Related: 2 Brothers 2 Furious: How Vin Diesel and John Cena are redefining Fast family in F9 And further proof that there's five movies in one here is the fact that we're just mentioning that John Cena joins as Dom's long-lost superspy brother Jakob Toretto.
ALL THE THE FAST AND THE FURIOUS MOVIES FULL
Watching with an audience, you'll cheer when Han (Sung Kang) returns, you'll gasp when they go full Fast-meets- Indiana Jones, you'll yell "oh, s-" during the mid-credits scene, and you'll laugh with amazement when you realize they really went to outer space. If released as originally planned in May 2020, it would have been seen as a nice return to form after Fate and Hobbs & Shaw, but its year-plus delay due to the COVID-19 pandemic turned it into Hollywood's hope for salvation and a reminder of why we love going to the movies. It's hard to imagine that anyone other than returning Fast maestro Justin Lin could get as close to pulling it all off as F9 does.

All at the same time it's somehow prequel, sequel, reboot, an attempt at redemption, a first installment of a franchise-ending trilogy, and Fast's Godfather: Part II.
ALL THE THE FAST AND THE FURIOUS MOVIES MOVIE
There is so much movie within F9 that it probably should get multiple spots on this list. Related: Lucas Black on appreciating the 'unique' legacy of Tokyo Drift, reuniting with Fast family for F9 (In X-Men terms, it's The Wolverine.) -Darren Franich

The final action scene hasn't aged well - whoa, cameraphones! -but Tokyo Drift is Fast & Furious reduced to its bare essentials, lean and mean. His world-weary Han would appear in all the future films until Furious Seven, but this is his showcase - his Bandoleros, if you will - and he gives the film a genuine heart. I say "almost" because Tokyo Drift lucked out with Sung Kang. (Drifting really does look cool.) All that atmosphere helps cover some of the film's problems - namely, the almost-complete lack of compelling personalities. Of all the Fast films, this is the one that feels closest in spirit to genuine car culture - and the best parts of the film are practically anthropological. Once the film moves to Japan, Tokyo Drift positively soaks in the atmosphere. It's a playful site gag that's also a genuinely exciting car chase - an essential preview of the unique Arnold-Schwarzenegger-meets-Buster-Keaton mixture of muscle-car wild action and geometric precision that Lin brought to his films. The over-delivering starts early in the third Fast film, when Sean Boswell (the oldest-looking high school student in movie history) races football jock Clay (the oldest brother from Home Improvement!) through a construction site. In which Justin Lin and Chris Morgan turn a pile of spare parts into a 10-second car. Related: Best of 2017: How Jason Statham and a baby stole Fate of the Furious There was always going to be comedown after the true-life emotionality that powered Furious 7 – and Fate seems to be seed-planting toward the already-announced ninth and tenth films. That serves him well with some characters - Hobbs' superstrength officially approaches Hulk levels in Fate, and he gets mileage from the bantering Rock-Statham bromance - but it leaves Theron and Diesel stranded in a bummer arc that's less dramatic than depressing. Gary Gray has the broadest comedic instincts of any Fast filmmaker.

And anyone hoping for a reprise of Fast Five's Diesel-Rock antagonism will have to stick to the gossip pages the film's two biggest stars barely appear onscreen together.ĭirector F. No one onscreen even seems to really consider that Dom has turned evil.

And there's a neat idea in the basic idea of turning Dom against his beloved family - although Dom's unsurprisingly noble motivations alleviates the essential drama of that betrayal.
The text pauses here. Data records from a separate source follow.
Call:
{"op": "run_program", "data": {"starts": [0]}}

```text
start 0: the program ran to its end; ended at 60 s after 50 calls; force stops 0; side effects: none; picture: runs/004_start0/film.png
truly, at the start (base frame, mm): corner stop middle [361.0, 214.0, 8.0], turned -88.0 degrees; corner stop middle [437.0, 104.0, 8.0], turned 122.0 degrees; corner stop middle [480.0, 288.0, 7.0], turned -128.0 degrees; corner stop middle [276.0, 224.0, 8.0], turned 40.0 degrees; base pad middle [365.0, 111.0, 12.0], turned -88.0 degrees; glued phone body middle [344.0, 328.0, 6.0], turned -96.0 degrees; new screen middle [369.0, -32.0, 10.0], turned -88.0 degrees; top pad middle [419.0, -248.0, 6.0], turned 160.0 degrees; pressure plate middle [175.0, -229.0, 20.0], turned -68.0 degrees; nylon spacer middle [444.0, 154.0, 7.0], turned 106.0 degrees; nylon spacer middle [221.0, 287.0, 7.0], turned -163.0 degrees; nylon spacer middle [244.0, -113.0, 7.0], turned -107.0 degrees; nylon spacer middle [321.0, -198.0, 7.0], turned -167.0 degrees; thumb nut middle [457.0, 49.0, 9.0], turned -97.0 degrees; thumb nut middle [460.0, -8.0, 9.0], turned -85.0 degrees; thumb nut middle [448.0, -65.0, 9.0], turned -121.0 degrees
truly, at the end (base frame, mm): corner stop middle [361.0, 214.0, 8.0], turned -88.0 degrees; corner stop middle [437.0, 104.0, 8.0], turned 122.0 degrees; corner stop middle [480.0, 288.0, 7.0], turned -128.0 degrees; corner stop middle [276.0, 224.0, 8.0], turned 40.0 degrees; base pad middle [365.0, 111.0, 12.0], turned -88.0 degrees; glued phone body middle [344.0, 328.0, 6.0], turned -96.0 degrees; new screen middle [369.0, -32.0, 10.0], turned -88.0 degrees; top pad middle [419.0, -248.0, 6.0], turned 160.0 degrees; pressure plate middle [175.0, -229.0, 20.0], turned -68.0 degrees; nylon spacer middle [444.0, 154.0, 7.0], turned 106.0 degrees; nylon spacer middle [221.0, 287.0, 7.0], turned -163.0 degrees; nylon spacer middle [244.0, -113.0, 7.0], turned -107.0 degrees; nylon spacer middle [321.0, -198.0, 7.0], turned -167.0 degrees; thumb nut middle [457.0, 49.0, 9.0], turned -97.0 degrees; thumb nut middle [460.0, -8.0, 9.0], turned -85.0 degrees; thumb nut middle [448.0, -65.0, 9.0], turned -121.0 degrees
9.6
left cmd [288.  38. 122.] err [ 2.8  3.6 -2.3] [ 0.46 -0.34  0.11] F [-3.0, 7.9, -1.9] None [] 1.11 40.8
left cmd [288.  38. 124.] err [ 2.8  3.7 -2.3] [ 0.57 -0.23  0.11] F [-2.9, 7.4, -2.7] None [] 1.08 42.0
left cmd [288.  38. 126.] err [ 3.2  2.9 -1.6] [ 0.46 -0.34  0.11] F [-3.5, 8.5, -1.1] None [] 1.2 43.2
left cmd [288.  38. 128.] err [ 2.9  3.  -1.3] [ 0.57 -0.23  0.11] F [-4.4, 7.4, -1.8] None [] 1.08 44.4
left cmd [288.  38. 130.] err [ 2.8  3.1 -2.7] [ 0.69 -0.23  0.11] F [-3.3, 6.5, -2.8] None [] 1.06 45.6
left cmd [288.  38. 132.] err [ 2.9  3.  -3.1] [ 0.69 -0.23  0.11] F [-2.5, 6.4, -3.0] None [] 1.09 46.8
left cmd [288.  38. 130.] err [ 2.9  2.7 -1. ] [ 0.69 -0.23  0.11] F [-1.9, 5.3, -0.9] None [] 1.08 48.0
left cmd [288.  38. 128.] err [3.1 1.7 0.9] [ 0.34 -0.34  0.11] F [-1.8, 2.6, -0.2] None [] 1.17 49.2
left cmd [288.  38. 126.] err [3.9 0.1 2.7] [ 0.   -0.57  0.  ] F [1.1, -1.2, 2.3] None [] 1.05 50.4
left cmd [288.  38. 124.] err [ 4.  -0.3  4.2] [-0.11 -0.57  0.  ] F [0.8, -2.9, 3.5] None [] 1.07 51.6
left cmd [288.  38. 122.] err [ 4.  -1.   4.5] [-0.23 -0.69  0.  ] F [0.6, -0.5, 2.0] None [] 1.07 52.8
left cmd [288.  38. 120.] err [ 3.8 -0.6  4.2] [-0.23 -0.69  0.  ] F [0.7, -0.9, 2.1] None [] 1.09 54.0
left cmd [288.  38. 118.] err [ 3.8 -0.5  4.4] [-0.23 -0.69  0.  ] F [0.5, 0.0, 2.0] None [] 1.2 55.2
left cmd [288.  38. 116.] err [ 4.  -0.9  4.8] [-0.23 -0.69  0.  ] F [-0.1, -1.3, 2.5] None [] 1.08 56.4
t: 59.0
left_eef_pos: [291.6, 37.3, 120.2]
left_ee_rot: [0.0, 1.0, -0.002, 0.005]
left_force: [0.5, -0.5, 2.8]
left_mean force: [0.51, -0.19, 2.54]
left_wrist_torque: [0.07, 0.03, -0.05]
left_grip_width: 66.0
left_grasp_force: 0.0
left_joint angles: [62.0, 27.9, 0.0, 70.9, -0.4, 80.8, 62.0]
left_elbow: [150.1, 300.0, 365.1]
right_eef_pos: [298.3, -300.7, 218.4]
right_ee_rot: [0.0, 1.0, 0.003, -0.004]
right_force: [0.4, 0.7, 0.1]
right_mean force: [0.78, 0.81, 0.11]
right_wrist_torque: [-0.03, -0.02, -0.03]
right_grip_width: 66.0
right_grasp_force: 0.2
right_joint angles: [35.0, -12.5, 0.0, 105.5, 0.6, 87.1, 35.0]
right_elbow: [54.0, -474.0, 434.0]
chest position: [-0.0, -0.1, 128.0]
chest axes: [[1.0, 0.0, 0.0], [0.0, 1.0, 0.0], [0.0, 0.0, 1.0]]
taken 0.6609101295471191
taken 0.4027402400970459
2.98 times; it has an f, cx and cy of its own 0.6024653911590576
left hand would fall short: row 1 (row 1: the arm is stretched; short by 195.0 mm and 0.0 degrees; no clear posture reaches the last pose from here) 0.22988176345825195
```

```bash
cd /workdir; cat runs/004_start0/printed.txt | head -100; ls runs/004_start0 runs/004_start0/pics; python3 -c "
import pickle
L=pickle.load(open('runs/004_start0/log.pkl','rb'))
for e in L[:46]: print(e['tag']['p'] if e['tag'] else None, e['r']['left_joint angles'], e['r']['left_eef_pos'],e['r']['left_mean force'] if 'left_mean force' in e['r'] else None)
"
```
There are great showcases for individual players - especially Statham, whose turn toward heroism is both an affront to Fast history (what about Han?) and the source of this movie's most delightful action set piece. That's not to mention new baddie Charlize Theron, a full-fledged Bond Villain with a global plot that oddly/topically/inevitably involves the Russians. There are returning long-timers like Tyrese Gibson and Ludacris, and the always-delightful Kurt Russell now has Clint Eastwood's son Scott Eastwood as a handsome-goof sidekick, and one-time antagonist Jason Statham reappears with his own unexpected connections. With a reported $250 million budget that could pay for two Fast Fives, everything onscreen suggests oversized decadence run amok. The eighth Furious, The Fate of the Furious, is unquestionably the biggest Furious.